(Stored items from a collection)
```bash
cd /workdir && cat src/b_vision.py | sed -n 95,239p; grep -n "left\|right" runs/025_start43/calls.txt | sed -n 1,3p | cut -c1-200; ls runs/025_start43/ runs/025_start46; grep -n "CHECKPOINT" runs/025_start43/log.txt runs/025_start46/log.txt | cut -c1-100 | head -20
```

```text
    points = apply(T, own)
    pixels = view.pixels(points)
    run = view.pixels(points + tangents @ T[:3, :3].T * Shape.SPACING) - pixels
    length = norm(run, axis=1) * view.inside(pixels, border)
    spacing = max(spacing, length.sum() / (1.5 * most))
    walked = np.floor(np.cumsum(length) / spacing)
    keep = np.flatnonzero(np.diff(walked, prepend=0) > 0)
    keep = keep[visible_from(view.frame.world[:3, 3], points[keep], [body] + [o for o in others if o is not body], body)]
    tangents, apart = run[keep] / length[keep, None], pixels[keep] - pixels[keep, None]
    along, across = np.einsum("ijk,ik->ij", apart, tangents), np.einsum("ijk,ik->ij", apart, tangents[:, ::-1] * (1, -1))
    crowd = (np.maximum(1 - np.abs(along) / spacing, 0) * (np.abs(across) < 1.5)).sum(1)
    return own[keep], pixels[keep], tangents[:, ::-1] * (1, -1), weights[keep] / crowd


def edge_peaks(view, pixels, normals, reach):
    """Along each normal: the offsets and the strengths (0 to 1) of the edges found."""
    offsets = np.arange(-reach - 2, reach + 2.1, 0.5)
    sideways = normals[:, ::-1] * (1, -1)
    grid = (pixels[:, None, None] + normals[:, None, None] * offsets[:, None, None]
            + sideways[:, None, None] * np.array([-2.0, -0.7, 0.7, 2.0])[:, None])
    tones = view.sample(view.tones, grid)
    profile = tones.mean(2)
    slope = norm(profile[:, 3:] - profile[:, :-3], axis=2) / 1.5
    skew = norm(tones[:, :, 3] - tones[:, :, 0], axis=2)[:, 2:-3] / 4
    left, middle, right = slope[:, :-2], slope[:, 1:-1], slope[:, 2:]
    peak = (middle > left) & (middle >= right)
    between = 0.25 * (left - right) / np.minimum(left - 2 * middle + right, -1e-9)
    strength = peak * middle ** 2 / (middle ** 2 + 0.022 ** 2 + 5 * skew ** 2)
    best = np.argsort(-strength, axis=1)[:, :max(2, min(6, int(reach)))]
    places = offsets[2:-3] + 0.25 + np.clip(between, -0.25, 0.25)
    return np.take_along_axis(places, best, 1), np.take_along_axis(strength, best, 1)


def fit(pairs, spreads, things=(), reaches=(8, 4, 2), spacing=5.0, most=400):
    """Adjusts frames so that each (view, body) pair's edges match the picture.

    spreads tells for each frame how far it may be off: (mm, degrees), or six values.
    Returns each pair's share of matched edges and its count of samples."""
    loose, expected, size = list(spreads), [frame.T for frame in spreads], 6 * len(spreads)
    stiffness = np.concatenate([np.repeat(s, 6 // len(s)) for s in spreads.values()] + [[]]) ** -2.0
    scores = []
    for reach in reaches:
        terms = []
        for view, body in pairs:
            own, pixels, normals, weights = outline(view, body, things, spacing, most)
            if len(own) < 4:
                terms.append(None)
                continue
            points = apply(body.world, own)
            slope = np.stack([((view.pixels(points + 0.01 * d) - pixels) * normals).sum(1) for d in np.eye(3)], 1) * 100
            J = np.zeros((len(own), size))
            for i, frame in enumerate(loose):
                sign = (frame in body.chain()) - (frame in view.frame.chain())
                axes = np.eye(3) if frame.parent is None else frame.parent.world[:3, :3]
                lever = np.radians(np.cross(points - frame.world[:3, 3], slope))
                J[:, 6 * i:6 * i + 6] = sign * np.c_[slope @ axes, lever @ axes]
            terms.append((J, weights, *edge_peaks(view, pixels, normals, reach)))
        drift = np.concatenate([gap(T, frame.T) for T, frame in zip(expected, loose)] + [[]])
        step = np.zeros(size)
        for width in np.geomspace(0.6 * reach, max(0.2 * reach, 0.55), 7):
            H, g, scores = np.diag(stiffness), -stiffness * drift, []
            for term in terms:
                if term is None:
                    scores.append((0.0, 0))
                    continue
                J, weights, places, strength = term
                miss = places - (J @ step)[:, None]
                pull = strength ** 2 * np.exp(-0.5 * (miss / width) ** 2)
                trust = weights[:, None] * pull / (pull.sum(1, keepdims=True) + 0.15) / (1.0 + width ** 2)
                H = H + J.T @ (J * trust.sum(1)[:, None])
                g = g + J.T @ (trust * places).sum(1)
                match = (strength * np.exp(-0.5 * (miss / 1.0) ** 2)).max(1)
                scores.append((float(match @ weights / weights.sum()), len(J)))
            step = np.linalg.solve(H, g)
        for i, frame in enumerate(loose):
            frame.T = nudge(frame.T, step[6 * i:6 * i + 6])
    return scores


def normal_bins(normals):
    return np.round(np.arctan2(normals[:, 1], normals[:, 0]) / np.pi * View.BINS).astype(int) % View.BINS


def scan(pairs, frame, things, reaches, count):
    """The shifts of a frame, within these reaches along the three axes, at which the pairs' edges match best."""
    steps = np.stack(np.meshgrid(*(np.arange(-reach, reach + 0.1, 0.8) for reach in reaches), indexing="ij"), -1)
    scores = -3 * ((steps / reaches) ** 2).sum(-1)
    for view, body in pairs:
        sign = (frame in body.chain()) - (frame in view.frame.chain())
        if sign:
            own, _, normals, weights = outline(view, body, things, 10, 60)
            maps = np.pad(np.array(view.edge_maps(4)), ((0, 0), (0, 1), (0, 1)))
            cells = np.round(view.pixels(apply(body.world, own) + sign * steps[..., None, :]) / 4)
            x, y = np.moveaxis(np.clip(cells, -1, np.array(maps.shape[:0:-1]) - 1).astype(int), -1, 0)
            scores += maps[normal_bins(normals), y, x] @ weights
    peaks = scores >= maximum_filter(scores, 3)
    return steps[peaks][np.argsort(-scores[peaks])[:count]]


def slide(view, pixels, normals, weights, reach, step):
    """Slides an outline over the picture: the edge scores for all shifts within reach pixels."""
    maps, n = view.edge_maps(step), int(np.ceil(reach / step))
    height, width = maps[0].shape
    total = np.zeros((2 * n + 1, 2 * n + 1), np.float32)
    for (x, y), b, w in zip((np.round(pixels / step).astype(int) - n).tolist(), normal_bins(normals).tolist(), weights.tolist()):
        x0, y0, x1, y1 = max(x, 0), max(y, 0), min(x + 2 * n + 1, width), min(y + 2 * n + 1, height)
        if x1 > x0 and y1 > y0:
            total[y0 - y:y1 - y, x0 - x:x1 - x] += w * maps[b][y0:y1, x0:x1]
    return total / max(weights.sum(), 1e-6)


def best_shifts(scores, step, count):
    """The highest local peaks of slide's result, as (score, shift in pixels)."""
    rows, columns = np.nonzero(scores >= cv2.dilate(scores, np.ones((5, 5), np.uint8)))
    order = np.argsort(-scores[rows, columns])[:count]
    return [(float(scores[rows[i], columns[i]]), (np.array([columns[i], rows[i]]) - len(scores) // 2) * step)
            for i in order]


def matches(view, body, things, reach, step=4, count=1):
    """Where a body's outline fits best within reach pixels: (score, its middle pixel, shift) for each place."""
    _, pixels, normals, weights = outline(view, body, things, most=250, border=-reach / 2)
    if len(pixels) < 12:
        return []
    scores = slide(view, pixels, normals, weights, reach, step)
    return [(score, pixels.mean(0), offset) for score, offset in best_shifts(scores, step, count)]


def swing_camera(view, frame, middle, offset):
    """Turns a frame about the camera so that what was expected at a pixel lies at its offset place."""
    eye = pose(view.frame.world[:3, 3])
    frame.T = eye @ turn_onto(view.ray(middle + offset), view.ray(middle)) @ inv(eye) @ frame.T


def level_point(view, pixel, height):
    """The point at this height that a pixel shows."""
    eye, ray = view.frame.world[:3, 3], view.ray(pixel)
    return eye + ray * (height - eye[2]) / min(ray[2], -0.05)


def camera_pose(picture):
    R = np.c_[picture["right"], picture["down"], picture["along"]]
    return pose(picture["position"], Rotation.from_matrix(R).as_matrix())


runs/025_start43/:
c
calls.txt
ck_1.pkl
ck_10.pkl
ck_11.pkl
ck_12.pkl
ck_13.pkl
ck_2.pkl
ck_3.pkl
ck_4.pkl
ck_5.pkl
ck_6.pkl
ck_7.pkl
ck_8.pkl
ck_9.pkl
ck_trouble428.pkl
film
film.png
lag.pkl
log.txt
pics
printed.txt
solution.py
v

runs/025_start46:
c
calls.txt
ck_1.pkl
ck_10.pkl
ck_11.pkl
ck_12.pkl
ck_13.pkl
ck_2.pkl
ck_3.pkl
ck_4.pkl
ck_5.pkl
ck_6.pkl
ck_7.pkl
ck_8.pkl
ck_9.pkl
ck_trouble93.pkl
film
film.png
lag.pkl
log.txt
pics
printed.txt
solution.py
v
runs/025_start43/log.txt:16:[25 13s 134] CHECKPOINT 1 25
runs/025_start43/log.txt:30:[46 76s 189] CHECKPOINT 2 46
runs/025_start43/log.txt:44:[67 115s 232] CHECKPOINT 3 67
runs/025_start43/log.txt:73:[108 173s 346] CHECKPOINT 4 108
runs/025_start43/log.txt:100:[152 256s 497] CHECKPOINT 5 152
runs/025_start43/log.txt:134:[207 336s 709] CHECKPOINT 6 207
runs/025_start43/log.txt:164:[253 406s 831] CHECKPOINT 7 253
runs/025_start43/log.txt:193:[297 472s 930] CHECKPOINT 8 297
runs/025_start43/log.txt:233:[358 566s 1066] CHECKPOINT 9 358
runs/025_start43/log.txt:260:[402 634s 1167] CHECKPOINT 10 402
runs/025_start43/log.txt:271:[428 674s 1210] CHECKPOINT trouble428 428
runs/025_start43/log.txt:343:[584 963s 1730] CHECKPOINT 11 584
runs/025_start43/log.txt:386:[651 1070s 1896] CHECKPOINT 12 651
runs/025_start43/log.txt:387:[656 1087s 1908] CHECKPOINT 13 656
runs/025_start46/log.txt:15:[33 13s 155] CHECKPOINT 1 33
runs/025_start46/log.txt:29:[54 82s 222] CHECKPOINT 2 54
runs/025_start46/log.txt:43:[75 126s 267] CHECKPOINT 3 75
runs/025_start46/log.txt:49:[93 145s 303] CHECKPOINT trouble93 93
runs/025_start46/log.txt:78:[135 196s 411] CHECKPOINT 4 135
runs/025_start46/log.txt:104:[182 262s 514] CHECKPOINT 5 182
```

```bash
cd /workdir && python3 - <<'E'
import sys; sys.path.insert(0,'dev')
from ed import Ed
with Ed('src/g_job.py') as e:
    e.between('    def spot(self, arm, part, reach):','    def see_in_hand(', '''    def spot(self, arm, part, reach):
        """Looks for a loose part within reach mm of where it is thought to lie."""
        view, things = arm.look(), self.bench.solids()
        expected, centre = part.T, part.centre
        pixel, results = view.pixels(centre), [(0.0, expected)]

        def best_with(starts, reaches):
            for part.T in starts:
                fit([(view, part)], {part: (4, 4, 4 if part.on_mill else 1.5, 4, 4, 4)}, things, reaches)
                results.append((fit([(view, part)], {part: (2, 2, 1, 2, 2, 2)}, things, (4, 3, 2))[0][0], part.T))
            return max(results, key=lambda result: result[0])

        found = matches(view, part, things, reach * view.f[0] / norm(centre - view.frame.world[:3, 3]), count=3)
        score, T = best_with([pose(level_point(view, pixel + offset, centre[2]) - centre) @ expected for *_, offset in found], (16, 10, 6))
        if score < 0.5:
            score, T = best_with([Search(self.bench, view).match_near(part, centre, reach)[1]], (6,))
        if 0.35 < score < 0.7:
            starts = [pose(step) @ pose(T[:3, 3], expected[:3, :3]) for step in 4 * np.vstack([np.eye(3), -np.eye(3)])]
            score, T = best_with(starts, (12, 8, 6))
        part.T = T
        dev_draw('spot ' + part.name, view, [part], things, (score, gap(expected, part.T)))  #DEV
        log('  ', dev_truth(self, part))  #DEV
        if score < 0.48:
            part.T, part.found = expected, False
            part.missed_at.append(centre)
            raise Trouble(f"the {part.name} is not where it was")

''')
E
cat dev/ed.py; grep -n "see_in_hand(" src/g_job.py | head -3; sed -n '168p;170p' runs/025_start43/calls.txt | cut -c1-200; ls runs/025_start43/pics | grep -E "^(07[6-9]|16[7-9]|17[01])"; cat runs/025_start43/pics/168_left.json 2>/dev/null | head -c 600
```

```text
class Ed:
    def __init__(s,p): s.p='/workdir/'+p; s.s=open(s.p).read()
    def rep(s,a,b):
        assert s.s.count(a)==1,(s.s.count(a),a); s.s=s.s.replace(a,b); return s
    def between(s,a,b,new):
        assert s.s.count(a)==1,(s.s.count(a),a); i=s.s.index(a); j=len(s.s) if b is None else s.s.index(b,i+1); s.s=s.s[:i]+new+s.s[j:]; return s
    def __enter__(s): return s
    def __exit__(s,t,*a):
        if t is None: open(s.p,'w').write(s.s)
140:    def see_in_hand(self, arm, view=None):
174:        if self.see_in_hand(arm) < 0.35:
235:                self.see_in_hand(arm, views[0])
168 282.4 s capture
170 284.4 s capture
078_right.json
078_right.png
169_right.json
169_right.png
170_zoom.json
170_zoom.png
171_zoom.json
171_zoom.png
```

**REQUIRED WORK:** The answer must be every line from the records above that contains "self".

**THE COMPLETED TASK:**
    e.between('    def spot(self, arm, part, reach):','    def see_in_hand(', '''    def spot(self, arm, part, reach):
        view, things = arm.look(), self.bench.solids()
            score, T = best_with([Search(self.bench, view).match_near(part, centre, reach)[1]], (6,))
        log('  ', dev_truth(self, part))  #DEV
140:    def see_in_hand(self, arm, view=None):
174:        if self.see_in_hand(arm) < 0.35:
235:                self.see_in_hand(arm, views[0])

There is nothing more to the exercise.